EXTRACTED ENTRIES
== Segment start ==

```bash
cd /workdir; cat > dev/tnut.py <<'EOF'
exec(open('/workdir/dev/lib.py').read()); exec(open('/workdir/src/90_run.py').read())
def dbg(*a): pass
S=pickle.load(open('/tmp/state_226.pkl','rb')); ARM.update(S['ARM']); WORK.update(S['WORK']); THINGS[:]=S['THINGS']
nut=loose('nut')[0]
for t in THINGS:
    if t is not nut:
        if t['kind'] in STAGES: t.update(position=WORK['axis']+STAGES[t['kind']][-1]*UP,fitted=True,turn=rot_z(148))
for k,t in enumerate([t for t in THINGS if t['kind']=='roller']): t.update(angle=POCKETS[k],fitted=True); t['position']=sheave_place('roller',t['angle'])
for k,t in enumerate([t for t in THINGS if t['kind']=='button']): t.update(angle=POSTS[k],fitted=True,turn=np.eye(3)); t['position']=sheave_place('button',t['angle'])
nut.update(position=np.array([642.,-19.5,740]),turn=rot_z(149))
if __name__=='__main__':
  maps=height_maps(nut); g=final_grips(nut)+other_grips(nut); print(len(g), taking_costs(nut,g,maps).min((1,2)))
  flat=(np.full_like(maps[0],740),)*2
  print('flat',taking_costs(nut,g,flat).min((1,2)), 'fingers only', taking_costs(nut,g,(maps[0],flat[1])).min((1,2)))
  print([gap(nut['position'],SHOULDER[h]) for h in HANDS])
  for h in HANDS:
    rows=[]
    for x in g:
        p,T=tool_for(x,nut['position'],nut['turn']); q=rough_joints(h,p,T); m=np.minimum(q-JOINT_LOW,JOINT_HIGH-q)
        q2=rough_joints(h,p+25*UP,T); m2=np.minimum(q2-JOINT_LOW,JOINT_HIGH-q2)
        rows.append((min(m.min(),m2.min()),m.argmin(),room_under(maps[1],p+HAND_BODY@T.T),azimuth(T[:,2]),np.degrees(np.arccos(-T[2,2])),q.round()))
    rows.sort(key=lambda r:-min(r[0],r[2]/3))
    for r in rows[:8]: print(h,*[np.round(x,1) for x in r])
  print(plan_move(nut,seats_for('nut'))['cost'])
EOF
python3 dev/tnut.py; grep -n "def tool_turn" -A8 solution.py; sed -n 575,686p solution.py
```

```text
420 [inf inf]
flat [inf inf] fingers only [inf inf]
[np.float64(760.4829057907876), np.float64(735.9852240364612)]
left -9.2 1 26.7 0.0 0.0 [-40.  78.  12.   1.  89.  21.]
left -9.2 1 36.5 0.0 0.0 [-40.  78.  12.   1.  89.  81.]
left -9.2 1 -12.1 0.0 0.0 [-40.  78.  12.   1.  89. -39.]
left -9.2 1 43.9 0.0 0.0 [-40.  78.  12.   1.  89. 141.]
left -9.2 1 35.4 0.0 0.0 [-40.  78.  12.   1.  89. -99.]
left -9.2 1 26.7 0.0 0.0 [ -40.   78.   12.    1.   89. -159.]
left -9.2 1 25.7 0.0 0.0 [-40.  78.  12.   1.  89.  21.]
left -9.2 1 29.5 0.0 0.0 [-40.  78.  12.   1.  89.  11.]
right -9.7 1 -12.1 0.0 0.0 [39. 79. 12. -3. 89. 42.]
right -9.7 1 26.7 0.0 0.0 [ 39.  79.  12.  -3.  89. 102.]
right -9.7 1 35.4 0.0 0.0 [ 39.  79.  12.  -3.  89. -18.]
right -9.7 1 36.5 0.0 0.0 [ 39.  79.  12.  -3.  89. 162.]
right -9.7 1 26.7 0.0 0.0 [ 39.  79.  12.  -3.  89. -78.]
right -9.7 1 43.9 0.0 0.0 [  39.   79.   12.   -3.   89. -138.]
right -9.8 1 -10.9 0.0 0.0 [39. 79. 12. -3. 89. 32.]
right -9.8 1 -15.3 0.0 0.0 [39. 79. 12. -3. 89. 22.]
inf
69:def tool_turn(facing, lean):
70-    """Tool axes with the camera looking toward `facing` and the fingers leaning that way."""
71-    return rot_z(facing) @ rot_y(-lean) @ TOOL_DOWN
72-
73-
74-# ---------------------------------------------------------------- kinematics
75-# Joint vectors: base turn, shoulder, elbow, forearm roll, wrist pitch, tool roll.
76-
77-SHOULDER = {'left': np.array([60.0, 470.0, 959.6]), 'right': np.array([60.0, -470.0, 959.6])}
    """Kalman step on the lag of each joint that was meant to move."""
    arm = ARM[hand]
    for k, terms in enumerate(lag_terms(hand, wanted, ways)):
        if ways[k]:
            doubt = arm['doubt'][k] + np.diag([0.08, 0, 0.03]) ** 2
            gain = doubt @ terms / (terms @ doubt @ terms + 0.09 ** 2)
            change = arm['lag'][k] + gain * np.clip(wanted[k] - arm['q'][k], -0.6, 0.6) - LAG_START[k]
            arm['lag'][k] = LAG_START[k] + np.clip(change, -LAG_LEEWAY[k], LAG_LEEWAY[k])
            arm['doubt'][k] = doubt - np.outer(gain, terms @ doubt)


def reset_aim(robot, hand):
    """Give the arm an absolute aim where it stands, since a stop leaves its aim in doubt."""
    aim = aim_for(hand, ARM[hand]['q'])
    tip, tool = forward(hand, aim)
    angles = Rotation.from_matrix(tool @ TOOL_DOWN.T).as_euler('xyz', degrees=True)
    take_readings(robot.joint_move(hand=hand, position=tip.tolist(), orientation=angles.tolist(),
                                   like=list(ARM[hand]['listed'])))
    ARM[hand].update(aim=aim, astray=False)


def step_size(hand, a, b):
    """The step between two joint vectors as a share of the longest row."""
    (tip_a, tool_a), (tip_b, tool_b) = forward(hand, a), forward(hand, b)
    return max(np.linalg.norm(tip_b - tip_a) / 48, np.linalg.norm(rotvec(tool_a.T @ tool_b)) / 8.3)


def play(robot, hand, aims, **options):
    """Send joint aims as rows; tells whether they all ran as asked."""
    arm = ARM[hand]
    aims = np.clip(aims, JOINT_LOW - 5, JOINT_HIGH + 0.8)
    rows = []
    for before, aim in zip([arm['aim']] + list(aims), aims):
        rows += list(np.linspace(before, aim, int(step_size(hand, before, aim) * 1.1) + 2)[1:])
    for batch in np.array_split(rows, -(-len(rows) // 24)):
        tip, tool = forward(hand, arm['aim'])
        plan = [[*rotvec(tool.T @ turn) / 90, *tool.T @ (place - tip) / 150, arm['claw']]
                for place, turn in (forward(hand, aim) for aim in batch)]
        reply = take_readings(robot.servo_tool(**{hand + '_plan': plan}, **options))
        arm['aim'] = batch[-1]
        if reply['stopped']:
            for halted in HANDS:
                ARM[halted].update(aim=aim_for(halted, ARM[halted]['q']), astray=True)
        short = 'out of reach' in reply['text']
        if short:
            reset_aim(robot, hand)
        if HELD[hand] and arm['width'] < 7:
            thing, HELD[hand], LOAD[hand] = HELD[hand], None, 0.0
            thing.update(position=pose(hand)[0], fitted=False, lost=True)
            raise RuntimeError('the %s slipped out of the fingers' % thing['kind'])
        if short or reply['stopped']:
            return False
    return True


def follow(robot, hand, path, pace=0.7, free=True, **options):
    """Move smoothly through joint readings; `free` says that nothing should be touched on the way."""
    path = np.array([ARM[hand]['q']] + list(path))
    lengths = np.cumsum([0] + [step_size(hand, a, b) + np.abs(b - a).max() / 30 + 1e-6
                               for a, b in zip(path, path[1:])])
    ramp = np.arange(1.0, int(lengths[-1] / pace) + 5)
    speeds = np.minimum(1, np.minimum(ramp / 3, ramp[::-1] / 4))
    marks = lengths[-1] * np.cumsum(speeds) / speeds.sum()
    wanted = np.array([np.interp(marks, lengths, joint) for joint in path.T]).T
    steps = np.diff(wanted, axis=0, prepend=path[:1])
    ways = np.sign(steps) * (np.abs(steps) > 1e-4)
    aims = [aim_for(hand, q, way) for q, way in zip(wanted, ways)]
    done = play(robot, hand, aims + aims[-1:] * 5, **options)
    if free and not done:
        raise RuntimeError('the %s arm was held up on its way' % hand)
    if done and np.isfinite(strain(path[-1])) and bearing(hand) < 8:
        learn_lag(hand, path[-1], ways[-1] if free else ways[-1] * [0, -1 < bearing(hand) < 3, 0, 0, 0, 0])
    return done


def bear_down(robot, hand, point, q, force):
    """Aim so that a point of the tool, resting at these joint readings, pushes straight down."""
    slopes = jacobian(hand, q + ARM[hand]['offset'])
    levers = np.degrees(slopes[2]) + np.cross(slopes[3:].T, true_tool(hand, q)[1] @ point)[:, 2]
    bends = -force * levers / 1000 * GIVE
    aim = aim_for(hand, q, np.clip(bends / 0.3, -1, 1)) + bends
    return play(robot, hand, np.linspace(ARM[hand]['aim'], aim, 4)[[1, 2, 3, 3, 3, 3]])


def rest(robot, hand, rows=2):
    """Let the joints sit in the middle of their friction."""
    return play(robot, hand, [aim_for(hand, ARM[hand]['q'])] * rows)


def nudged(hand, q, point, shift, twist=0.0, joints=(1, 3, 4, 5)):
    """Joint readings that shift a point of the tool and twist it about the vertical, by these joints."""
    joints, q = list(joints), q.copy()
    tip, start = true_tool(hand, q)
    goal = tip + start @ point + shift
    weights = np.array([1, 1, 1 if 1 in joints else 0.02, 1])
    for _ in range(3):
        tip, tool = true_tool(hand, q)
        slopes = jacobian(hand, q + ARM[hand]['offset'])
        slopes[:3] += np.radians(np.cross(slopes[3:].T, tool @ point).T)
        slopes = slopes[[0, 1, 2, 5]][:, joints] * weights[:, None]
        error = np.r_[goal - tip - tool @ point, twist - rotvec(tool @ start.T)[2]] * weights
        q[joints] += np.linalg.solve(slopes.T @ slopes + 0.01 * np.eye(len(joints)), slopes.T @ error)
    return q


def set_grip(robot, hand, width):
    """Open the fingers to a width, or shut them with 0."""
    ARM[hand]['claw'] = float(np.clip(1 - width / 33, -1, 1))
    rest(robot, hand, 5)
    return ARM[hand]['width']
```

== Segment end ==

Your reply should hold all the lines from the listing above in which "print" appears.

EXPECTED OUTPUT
  maps=height_maps(nut); g=final_grips(nut)+other_grips(nut); print(len(g), taking_costs(nut,g,maps).min((1,2)))
  print('flat',taking_costs(nut,g,flat).min((1,2)), 'fingers only', taking_costs(nut,g,(maps[0],flat[1])).min((1,2)))
  print([gap(nut['position'],SHOULDER[h]) for h in HANDS])
    for r in rows[:8]: print(h,*[np.round(x,1) for x in r])
  print(plan_move(nut,seats_for('nut'))['cost'])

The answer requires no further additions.